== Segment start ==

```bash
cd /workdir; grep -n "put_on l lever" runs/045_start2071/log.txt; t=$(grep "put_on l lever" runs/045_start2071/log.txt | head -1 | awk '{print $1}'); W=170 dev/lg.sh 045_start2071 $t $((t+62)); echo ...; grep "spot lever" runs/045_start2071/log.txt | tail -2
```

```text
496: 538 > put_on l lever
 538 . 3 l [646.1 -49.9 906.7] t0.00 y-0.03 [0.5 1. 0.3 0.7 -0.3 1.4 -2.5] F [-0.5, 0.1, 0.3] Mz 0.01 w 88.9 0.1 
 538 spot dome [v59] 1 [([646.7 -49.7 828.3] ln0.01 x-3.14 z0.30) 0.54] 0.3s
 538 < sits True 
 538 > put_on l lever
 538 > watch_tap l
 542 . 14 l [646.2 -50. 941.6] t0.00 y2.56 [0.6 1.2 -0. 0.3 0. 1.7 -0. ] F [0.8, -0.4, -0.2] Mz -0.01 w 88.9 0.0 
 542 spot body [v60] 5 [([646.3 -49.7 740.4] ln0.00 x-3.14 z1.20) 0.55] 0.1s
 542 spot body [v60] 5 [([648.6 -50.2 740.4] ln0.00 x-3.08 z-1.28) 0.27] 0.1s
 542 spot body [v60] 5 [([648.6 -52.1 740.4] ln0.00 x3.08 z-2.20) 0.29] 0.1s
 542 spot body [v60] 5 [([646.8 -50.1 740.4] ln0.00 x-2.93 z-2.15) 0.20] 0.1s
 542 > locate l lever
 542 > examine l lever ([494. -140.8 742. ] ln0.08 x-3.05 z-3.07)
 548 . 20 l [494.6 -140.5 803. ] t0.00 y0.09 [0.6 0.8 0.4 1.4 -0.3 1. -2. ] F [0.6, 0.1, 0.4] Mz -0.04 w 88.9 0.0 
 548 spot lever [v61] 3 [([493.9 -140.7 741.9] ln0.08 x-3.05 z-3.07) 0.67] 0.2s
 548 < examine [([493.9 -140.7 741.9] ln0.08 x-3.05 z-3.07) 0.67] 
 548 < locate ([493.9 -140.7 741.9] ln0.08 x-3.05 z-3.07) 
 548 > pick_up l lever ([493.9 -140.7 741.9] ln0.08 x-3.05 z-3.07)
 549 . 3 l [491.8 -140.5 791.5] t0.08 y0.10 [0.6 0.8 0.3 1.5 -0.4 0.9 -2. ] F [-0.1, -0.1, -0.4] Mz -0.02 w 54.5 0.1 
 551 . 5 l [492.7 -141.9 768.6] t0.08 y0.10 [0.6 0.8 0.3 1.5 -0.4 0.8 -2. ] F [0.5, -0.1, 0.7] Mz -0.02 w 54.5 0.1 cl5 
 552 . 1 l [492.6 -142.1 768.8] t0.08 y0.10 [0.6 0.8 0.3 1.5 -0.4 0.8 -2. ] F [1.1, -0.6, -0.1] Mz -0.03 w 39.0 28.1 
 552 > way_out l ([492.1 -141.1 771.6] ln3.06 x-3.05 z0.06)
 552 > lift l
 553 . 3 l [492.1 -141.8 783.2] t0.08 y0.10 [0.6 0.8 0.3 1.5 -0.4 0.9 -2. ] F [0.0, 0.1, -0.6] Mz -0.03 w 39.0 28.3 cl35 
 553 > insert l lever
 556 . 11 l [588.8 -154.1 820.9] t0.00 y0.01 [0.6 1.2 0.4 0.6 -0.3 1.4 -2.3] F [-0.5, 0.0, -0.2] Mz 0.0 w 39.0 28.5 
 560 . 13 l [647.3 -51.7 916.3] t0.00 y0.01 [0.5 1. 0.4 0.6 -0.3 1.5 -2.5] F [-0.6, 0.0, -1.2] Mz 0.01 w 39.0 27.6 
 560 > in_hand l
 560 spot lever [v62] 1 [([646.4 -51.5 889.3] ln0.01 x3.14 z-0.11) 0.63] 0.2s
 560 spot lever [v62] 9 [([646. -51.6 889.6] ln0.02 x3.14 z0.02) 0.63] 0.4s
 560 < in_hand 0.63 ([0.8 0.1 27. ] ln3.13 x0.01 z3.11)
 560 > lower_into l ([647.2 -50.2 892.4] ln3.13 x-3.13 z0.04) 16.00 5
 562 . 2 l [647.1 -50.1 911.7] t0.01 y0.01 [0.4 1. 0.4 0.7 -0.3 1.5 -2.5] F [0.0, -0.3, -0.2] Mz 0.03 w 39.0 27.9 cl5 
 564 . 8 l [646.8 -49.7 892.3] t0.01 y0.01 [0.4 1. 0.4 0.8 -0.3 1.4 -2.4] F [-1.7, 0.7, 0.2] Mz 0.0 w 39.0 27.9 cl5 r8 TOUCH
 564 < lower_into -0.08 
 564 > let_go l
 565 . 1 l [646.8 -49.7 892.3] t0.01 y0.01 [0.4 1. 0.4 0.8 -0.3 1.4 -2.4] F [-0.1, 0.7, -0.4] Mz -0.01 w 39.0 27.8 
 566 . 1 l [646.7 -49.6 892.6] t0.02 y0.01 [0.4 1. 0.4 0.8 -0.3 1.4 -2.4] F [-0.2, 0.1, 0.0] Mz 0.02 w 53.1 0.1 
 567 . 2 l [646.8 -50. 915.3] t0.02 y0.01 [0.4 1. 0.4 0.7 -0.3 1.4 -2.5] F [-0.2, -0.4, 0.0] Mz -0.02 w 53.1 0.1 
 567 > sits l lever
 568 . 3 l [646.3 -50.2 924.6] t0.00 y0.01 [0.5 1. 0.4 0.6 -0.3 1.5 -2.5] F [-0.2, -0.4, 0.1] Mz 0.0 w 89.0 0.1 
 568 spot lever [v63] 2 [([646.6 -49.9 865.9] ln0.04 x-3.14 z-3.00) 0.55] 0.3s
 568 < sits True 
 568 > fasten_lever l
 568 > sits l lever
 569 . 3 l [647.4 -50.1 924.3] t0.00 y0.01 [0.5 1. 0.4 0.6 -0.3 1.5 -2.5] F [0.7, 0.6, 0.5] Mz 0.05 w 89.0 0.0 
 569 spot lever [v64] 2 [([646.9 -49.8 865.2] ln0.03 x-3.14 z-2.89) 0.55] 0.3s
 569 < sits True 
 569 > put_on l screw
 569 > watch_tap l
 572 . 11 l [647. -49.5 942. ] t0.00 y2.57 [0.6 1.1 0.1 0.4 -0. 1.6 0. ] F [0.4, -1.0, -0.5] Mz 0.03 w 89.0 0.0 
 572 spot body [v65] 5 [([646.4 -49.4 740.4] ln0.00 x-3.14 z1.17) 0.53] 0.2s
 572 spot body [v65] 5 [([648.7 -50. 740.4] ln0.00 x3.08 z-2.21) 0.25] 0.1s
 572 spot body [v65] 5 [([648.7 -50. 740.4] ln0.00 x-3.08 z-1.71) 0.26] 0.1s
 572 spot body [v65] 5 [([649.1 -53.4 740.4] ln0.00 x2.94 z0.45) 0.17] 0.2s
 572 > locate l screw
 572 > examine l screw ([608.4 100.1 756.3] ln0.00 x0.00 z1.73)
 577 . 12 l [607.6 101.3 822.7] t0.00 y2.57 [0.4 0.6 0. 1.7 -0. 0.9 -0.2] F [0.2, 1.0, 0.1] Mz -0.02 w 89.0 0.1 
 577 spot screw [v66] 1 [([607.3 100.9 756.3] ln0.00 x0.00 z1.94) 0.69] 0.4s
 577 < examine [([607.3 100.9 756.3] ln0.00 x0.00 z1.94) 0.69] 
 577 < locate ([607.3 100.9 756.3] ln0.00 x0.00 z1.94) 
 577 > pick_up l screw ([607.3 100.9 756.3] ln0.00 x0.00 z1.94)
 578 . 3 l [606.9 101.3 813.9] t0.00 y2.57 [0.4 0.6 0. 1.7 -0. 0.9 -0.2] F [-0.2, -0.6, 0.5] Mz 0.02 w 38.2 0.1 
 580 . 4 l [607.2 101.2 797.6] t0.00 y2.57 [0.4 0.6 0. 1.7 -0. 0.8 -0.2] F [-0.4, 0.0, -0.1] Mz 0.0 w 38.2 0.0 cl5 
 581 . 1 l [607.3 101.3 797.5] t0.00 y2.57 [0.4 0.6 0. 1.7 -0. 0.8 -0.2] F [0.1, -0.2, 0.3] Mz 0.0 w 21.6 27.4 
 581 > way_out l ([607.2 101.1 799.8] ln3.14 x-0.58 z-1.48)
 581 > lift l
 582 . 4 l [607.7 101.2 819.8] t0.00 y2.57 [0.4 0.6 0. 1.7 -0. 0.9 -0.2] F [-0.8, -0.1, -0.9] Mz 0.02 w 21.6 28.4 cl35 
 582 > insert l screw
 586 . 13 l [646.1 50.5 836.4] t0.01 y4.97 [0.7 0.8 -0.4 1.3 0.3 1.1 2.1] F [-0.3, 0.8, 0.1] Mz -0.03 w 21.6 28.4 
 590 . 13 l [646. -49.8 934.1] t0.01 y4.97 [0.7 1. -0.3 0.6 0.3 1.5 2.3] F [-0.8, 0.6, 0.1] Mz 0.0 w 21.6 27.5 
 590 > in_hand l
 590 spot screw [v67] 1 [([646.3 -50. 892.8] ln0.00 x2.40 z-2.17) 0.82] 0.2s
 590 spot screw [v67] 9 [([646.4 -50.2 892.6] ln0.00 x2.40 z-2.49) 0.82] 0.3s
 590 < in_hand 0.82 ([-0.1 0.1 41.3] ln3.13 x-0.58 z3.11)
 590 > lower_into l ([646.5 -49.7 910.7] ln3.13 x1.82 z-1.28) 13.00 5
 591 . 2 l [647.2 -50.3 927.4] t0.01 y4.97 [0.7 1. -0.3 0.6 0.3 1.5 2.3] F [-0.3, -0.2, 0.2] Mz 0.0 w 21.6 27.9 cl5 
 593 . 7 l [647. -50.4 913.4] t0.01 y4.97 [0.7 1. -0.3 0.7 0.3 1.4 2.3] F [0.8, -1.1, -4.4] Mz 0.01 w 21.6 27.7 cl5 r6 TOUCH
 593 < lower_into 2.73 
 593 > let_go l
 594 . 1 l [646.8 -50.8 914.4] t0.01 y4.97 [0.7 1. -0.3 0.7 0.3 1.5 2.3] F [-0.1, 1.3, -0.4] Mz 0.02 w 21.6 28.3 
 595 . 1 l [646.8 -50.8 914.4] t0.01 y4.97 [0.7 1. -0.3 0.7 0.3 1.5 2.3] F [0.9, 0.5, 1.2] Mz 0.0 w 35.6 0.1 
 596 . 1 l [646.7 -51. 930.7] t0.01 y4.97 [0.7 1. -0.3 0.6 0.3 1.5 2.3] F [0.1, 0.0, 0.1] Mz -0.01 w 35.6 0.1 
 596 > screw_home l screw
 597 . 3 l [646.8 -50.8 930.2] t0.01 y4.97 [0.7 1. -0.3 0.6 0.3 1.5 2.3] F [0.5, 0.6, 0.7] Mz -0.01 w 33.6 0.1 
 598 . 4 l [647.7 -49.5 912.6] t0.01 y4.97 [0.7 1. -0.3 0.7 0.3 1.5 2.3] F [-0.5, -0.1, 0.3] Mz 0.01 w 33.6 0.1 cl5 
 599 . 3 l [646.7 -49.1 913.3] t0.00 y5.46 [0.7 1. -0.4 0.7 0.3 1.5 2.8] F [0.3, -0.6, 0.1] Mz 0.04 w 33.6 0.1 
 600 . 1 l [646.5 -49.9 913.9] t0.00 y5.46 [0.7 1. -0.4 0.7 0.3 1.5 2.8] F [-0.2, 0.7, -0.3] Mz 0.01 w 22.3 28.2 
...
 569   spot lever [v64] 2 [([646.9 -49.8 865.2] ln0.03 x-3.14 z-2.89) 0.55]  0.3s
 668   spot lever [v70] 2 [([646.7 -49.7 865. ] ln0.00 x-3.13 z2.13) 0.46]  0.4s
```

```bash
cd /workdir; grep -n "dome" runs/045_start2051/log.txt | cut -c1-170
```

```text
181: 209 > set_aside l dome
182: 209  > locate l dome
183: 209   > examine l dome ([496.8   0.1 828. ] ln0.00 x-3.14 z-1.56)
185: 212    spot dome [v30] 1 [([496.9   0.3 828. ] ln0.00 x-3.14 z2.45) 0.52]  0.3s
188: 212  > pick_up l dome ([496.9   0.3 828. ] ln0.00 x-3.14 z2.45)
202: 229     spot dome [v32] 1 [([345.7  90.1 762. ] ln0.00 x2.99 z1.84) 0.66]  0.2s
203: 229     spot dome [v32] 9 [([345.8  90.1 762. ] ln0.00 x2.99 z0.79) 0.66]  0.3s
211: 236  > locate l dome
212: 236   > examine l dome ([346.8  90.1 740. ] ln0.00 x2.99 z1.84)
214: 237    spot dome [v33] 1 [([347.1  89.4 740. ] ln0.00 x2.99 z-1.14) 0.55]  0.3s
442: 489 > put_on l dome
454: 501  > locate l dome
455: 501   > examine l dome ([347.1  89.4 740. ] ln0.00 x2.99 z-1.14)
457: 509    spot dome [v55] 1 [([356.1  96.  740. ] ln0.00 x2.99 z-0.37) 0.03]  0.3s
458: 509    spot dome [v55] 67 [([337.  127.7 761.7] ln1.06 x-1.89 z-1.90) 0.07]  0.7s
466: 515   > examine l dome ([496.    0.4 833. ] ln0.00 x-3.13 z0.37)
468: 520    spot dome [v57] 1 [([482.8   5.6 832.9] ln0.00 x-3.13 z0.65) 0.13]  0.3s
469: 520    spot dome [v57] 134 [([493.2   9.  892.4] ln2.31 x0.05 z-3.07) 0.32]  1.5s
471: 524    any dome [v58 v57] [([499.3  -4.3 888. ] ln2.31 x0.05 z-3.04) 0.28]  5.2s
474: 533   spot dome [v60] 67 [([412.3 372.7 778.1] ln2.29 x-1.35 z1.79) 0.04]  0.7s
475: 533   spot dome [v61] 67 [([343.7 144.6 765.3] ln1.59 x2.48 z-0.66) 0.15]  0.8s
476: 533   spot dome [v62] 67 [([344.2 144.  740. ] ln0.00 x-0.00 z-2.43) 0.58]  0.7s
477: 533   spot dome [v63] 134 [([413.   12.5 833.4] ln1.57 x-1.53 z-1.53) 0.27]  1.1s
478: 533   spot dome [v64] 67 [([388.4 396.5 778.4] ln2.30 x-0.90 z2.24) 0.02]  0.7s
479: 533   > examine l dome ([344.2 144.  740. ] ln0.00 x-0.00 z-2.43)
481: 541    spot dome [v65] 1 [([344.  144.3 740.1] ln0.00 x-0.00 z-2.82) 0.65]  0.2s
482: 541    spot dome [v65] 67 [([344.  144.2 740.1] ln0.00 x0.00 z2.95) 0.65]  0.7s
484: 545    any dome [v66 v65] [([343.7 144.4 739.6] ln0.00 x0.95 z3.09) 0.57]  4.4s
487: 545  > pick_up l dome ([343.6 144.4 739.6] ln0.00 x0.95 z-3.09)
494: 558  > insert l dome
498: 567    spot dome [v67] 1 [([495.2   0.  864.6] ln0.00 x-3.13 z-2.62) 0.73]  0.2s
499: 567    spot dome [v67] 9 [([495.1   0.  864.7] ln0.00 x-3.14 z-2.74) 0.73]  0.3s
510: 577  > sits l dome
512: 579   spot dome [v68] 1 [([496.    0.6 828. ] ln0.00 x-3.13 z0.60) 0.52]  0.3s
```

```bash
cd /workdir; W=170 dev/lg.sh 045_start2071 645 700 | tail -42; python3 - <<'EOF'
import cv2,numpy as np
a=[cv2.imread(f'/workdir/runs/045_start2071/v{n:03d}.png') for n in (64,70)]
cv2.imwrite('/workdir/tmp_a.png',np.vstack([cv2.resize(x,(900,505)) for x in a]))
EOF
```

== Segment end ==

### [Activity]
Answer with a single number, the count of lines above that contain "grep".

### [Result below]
2